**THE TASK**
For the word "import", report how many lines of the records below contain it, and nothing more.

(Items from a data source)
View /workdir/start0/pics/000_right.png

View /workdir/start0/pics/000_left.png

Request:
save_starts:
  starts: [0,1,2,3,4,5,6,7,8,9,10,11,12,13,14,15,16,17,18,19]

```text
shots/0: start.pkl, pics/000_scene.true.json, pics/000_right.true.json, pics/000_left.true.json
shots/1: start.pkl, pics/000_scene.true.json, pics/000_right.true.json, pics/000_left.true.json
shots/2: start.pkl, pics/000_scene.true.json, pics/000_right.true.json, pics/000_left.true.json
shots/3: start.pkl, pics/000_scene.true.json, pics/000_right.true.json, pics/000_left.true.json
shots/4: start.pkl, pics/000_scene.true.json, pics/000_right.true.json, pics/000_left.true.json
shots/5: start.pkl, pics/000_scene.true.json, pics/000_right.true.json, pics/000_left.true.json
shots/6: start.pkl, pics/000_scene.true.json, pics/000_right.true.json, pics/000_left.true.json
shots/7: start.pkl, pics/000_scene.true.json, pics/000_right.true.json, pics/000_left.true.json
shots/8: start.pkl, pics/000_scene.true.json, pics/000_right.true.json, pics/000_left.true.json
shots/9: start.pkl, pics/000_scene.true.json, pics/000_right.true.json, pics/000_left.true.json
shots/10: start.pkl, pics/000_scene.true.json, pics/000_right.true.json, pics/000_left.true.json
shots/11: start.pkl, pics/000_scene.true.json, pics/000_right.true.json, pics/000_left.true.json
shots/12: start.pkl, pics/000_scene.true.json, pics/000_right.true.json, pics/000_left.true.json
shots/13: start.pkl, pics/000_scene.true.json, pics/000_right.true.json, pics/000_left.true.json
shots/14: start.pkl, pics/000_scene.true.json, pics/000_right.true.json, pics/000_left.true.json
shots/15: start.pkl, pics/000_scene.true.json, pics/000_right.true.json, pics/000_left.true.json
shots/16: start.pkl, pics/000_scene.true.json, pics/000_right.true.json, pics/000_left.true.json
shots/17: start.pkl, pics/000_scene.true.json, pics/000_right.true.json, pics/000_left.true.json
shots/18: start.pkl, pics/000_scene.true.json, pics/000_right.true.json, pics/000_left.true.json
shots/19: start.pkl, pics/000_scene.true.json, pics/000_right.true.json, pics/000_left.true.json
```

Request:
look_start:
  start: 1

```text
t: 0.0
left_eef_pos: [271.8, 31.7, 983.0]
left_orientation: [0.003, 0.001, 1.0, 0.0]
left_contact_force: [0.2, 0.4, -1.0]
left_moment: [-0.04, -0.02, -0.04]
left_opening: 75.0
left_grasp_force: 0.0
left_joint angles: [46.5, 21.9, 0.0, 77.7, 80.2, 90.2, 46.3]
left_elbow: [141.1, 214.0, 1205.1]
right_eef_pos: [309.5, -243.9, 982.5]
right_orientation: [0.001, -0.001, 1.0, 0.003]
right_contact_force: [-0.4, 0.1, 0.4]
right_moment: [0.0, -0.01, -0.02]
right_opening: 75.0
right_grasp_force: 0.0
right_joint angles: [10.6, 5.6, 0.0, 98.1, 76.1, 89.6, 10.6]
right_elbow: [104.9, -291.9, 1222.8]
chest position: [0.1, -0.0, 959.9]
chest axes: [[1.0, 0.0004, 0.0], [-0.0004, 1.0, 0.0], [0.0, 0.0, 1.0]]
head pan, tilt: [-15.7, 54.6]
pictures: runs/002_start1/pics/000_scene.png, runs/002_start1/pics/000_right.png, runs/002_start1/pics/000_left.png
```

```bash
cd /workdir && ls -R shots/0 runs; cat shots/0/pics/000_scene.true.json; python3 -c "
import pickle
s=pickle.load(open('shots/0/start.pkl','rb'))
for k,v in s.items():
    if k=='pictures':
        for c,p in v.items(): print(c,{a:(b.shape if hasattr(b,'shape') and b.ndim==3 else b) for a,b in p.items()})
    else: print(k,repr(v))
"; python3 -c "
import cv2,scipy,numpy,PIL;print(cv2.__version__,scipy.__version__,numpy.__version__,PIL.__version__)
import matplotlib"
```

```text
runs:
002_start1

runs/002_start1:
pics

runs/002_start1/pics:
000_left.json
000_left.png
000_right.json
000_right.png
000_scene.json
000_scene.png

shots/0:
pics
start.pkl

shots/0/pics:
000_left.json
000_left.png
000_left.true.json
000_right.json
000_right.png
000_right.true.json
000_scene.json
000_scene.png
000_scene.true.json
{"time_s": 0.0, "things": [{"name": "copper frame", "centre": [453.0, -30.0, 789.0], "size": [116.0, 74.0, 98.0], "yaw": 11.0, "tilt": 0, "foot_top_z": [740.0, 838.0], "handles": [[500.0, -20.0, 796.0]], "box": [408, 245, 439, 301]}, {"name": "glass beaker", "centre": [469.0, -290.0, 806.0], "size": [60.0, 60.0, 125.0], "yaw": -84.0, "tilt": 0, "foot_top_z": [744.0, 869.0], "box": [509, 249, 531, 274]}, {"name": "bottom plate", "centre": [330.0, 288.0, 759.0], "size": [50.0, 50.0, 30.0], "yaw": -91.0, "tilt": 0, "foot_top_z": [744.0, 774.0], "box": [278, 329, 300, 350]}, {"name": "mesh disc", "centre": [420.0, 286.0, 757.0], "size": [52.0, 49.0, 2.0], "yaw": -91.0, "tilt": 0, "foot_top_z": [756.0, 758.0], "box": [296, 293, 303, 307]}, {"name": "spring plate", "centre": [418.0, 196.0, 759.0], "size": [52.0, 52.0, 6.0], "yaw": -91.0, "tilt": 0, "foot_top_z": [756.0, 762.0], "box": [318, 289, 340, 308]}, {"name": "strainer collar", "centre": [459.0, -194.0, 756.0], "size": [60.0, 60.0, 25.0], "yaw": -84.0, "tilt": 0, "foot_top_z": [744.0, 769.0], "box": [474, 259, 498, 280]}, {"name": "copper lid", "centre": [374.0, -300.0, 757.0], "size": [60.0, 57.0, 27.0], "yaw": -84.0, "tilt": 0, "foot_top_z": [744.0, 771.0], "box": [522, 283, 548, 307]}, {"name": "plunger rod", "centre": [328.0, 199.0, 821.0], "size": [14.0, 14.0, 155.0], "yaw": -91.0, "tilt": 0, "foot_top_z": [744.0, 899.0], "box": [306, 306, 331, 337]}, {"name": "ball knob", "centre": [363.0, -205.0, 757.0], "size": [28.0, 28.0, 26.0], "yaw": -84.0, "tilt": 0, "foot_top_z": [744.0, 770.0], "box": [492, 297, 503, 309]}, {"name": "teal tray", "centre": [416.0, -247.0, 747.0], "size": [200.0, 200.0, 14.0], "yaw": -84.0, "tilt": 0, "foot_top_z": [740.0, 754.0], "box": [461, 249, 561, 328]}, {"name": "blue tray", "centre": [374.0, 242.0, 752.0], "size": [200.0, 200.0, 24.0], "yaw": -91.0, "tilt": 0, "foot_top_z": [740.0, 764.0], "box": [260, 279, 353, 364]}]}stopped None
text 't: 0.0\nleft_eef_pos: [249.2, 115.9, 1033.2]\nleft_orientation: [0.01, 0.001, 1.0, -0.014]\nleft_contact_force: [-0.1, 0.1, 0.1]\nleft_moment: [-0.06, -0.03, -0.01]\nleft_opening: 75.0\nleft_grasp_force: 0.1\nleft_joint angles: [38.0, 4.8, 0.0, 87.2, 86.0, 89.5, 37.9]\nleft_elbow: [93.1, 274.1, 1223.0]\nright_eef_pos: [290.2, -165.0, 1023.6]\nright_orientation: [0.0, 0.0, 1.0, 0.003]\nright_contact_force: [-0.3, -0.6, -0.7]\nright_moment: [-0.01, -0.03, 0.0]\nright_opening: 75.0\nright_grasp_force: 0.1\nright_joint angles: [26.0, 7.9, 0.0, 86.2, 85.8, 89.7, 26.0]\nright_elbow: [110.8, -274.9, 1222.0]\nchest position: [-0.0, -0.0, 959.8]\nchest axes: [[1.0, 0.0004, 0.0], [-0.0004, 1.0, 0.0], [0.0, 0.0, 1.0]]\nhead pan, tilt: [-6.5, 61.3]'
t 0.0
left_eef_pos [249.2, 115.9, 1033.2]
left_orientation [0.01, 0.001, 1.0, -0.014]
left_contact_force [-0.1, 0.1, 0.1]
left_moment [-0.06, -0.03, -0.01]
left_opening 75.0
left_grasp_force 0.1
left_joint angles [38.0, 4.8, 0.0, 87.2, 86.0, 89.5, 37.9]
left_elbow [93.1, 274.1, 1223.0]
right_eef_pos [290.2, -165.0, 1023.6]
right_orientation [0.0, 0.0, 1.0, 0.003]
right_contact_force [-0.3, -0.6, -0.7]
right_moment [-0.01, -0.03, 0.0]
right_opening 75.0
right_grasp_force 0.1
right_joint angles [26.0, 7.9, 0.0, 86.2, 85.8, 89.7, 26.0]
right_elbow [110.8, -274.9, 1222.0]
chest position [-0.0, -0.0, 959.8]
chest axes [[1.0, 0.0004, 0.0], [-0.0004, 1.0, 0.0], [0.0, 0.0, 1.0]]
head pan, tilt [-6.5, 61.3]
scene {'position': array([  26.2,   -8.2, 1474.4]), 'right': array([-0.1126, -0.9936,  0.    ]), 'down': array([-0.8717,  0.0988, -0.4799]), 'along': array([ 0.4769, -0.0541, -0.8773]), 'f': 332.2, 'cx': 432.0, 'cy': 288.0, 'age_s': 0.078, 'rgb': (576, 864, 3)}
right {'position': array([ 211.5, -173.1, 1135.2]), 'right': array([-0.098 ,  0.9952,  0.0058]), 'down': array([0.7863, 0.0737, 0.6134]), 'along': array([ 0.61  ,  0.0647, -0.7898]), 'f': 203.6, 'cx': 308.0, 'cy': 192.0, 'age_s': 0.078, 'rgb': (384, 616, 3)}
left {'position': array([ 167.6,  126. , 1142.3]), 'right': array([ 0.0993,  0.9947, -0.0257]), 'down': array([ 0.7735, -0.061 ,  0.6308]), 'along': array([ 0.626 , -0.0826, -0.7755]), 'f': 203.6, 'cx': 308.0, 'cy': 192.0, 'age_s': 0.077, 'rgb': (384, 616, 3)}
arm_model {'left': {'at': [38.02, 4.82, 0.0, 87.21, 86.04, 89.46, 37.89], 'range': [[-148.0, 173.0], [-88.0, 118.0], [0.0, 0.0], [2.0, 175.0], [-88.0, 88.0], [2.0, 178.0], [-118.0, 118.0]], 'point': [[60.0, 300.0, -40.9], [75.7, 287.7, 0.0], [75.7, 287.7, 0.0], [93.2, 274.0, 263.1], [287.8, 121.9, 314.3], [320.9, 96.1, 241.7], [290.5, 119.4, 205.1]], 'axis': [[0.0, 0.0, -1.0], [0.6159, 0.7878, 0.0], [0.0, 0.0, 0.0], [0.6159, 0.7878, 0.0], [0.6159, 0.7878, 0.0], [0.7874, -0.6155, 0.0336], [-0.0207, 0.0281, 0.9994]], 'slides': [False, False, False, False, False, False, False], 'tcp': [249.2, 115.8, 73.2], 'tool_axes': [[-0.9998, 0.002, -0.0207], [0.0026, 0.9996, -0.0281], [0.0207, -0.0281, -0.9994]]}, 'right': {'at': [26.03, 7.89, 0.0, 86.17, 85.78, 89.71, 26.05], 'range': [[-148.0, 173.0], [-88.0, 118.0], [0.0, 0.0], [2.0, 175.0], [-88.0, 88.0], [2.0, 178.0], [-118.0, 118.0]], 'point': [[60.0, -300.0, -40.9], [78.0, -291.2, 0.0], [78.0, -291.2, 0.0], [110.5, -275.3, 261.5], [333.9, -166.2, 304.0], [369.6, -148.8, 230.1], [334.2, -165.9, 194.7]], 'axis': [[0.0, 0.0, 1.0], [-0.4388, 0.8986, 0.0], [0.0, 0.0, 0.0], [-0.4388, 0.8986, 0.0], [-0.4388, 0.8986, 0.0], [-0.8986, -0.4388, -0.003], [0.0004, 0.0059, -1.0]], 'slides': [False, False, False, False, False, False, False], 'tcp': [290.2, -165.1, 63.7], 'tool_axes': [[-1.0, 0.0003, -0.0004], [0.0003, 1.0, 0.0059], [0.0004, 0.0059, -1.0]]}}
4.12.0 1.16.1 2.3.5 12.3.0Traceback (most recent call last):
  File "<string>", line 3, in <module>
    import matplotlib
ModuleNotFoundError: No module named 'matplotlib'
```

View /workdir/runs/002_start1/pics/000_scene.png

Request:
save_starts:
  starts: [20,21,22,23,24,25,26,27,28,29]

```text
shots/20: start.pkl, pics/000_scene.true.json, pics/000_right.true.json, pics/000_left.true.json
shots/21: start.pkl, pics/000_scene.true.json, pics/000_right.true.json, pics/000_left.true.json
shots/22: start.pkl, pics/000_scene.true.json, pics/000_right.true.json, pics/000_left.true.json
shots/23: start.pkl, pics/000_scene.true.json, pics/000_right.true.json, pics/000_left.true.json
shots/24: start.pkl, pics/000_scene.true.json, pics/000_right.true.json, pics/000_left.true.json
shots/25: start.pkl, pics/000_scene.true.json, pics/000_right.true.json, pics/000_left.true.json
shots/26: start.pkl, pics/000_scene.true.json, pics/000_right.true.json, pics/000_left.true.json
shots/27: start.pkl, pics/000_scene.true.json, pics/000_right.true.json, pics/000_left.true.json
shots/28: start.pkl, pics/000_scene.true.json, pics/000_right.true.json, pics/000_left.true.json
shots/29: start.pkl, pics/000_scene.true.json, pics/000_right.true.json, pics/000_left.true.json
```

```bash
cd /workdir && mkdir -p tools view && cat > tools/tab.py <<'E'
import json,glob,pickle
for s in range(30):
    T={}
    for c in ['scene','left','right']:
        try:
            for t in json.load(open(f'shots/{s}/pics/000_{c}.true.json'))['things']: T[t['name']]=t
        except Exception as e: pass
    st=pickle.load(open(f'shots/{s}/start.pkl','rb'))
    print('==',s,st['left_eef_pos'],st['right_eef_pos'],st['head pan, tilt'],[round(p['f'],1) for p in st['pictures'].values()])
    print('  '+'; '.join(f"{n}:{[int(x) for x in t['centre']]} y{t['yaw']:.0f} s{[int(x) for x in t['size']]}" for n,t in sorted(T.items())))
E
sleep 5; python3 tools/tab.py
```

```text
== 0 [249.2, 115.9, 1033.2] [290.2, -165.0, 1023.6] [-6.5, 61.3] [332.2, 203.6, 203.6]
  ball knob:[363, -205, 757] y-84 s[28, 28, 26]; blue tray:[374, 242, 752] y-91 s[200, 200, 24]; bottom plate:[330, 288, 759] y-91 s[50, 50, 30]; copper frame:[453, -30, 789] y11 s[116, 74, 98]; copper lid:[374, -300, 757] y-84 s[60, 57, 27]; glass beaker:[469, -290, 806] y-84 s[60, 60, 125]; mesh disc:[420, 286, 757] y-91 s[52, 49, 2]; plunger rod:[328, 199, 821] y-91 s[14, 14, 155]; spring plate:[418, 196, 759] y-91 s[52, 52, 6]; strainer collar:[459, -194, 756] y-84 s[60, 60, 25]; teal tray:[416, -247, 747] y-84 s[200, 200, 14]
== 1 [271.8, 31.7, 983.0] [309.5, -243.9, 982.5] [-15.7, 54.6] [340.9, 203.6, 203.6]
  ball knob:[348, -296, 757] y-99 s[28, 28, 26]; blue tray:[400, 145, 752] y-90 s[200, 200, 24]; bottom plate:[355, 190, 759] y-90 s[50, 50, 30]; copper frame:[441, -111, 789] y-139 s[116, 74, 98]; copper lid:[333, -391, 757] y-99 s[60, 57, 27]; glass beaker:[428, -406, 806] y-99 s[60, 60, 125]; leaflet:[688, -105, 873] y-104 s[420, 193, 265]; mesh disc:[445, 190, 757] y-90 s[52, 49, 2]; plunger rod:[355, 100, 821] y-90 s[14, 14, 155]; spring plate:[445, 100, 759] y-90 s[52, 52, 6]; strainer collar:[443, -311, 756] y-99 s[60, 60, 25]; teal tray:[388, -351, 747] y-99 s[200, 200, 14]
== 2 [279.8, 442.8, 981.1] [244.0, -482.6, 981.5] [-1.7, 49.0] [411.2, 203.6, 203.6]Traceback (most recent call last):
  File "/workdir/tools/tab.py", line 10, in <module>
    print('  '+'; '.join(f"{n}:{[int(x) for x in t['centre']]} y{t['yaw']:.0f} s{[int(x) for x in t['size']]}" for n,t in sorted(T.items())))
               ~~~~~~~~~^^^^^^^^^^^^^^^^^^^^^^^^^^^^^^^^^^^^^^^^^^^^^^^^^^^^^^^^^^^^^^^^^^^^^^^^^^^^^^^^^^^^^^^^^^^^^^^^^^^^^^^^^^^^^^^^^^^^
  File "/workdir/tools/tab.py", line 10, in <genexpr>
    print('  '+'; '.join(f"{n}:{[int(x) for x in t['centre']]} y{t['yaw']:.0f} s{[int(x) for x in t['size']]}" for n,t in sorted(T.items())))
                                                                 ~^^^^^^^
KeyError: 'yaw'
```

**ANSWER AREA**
5